■願:禁煙・禁臭

 銀行に行かねばならぬ用事を済ませ、手早く昼食を片付ける必要があったので、チェーンのラーメン屋に入った。

 入るなり、タバコの煙の襲来を受ける。「ランチタイムは全席禁煙」と、大きく掲示してある店だ。

 「いらっしゃいませ。お一人様ですか? カウンターのお席へどうぞ」とたたみかけてくる店員を無視して(いや、無視しなくても、何らかの挨拶をして)思い直したようにすぐ店を後にする勇気もなく、カウンターの席に着く。

 タバコを吸っている男は、おそらくは単に禁煙だということを知らなかっただけかもしれない。何といってもラーメン屋だし、その可能性は高いと思う。
 問題なのは、禁煙なのに目の前に灰皿が置いてある店の姿勢と、見て見ぬふりをする店員だ。

 タバコの臭いは不快だったが、どうやら食後の一服だったらしく、幸い、注文の品が来るころには男はいなくなり、臭いもそれほど気にならなくなった。できるだけ遠くに座ったのも功を奏したのだろう。
 それでも、後で気づくと、自分の手やセーターからタバコの臭いがしたのには驚いた。ほんとに困ったもんである。

 注文したラーメンを半分ほど食べたころ、隣に男が座った。

 臭い。

 体臭ではない。明らかに香水とかそういう類の臭いだ。30代前半とおぼしきスーツ姿の男である。左手の薬指に指輪をしている。まだ若いので、おじさん特有の整髪料の臭いとかではない。おそらく本人はオシャレのつもりで身に纏っている「香り」なのだろう。

 それが臭い。食欲も減退する。

 これが体臭ならまだ我慢できるのだ。昨日昼食を食べたパスタ屋のウェイターからは体臭がした。無香性のパウダースプレーでも使ってほしいと思わないわけではないが、いかんせん、努力でどうこうできない場合もあろう。仕方のないことには寛容でありたい。

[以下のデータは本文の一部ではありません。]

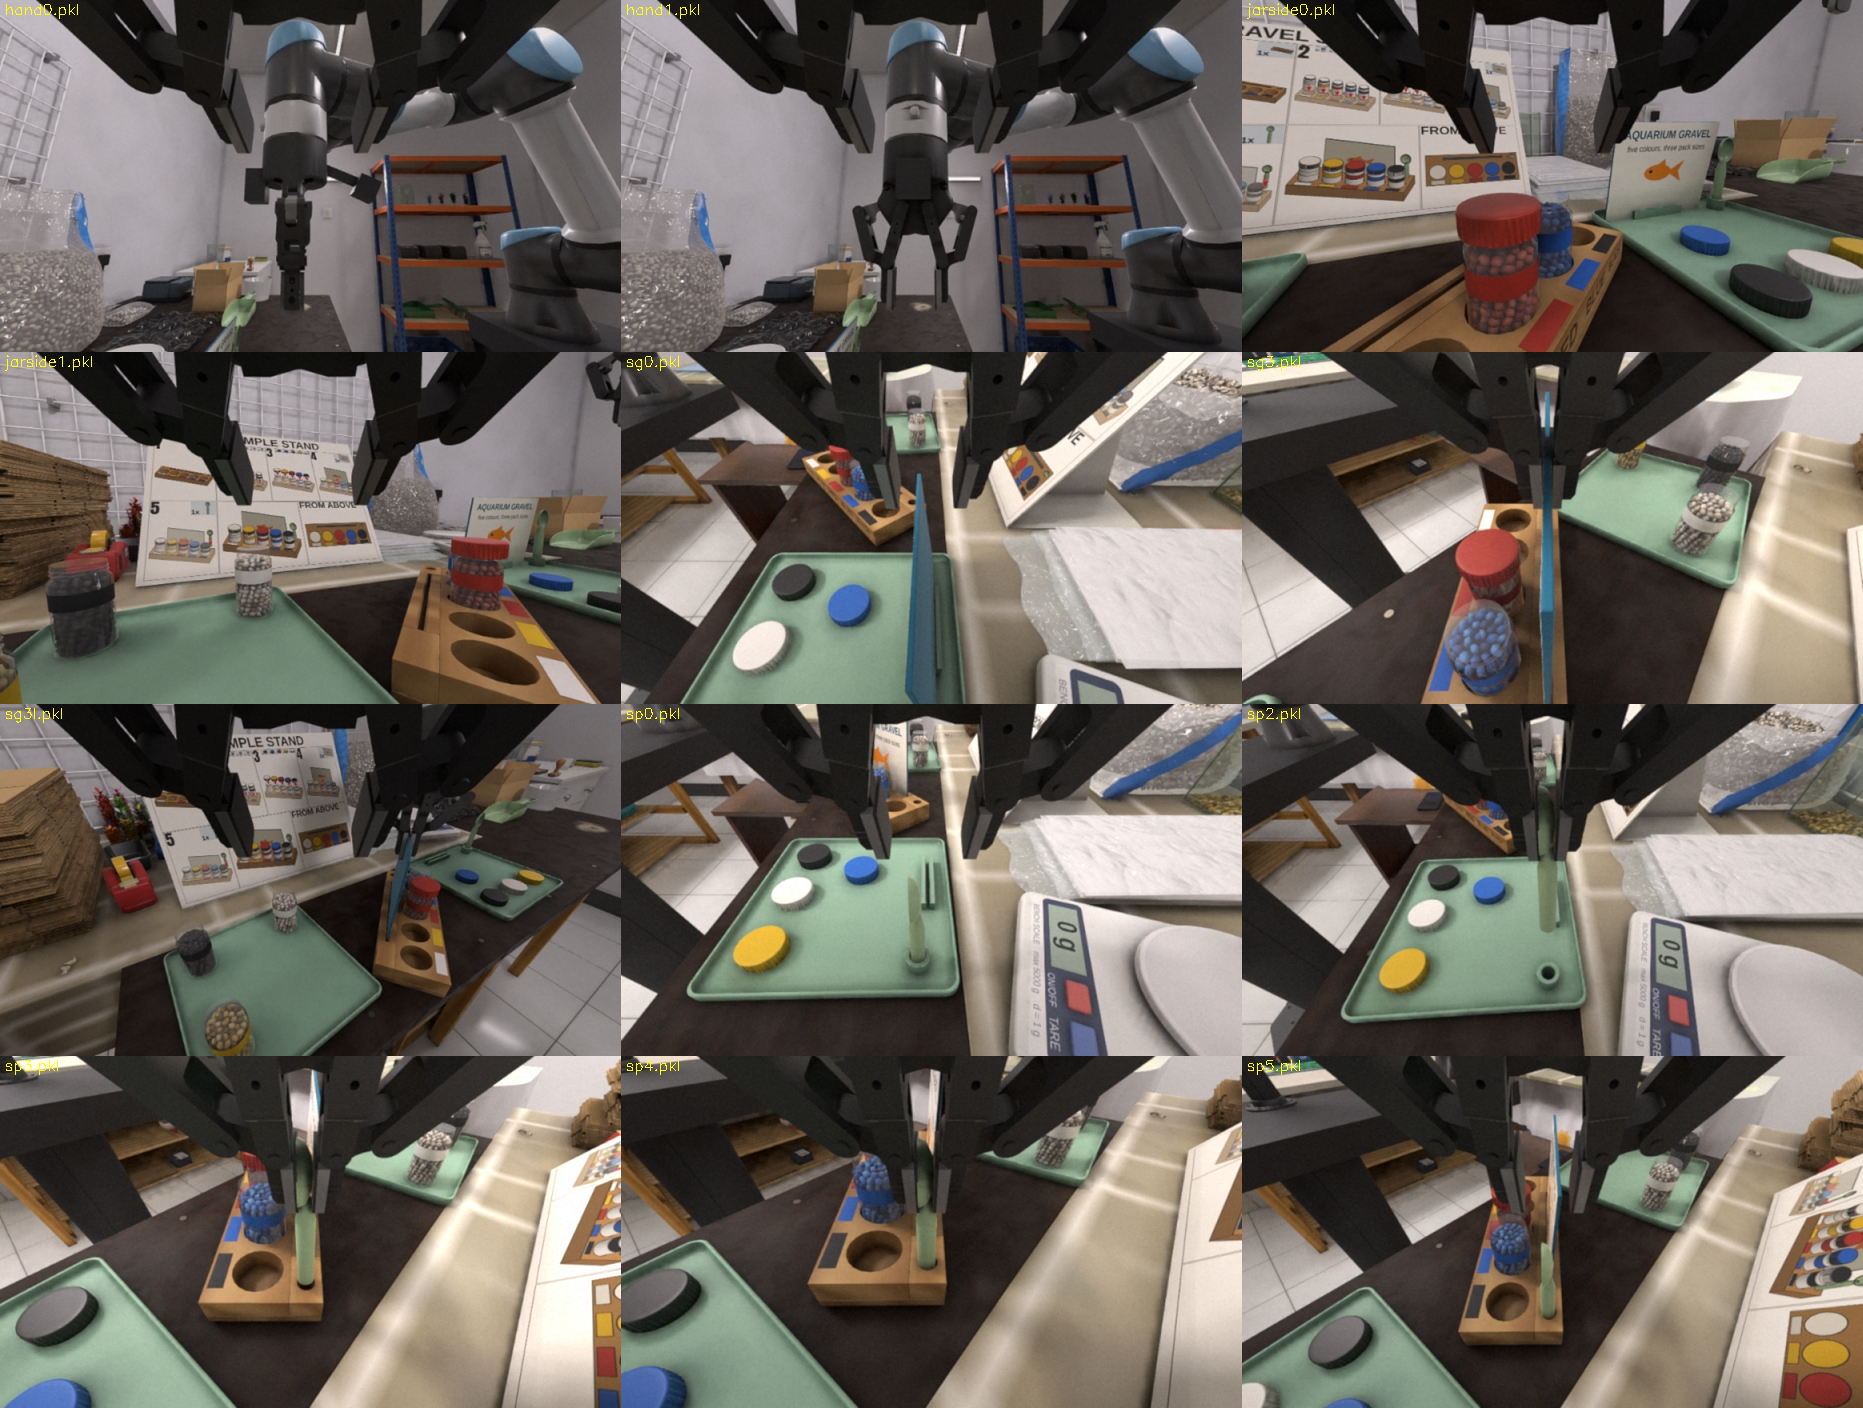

 だが、食事している他人を不快にさせるような臭いをあえて身につけるのはぜひやめてほしいと思う。
 まあ、本人にそうしているつもりはないんだろうけれど、「その香水?臭いですよ」とは言えない(絶対に言えない)のも辛いところだ。

 小太りのその男は、ラーメンの大盛りと山盛りライスのセットを注文していた。ダイエットしろとまでは思わないけれど、どうしてあえてそんなに食べ、さらに太って不健康になる努力をしているのかは疑問である。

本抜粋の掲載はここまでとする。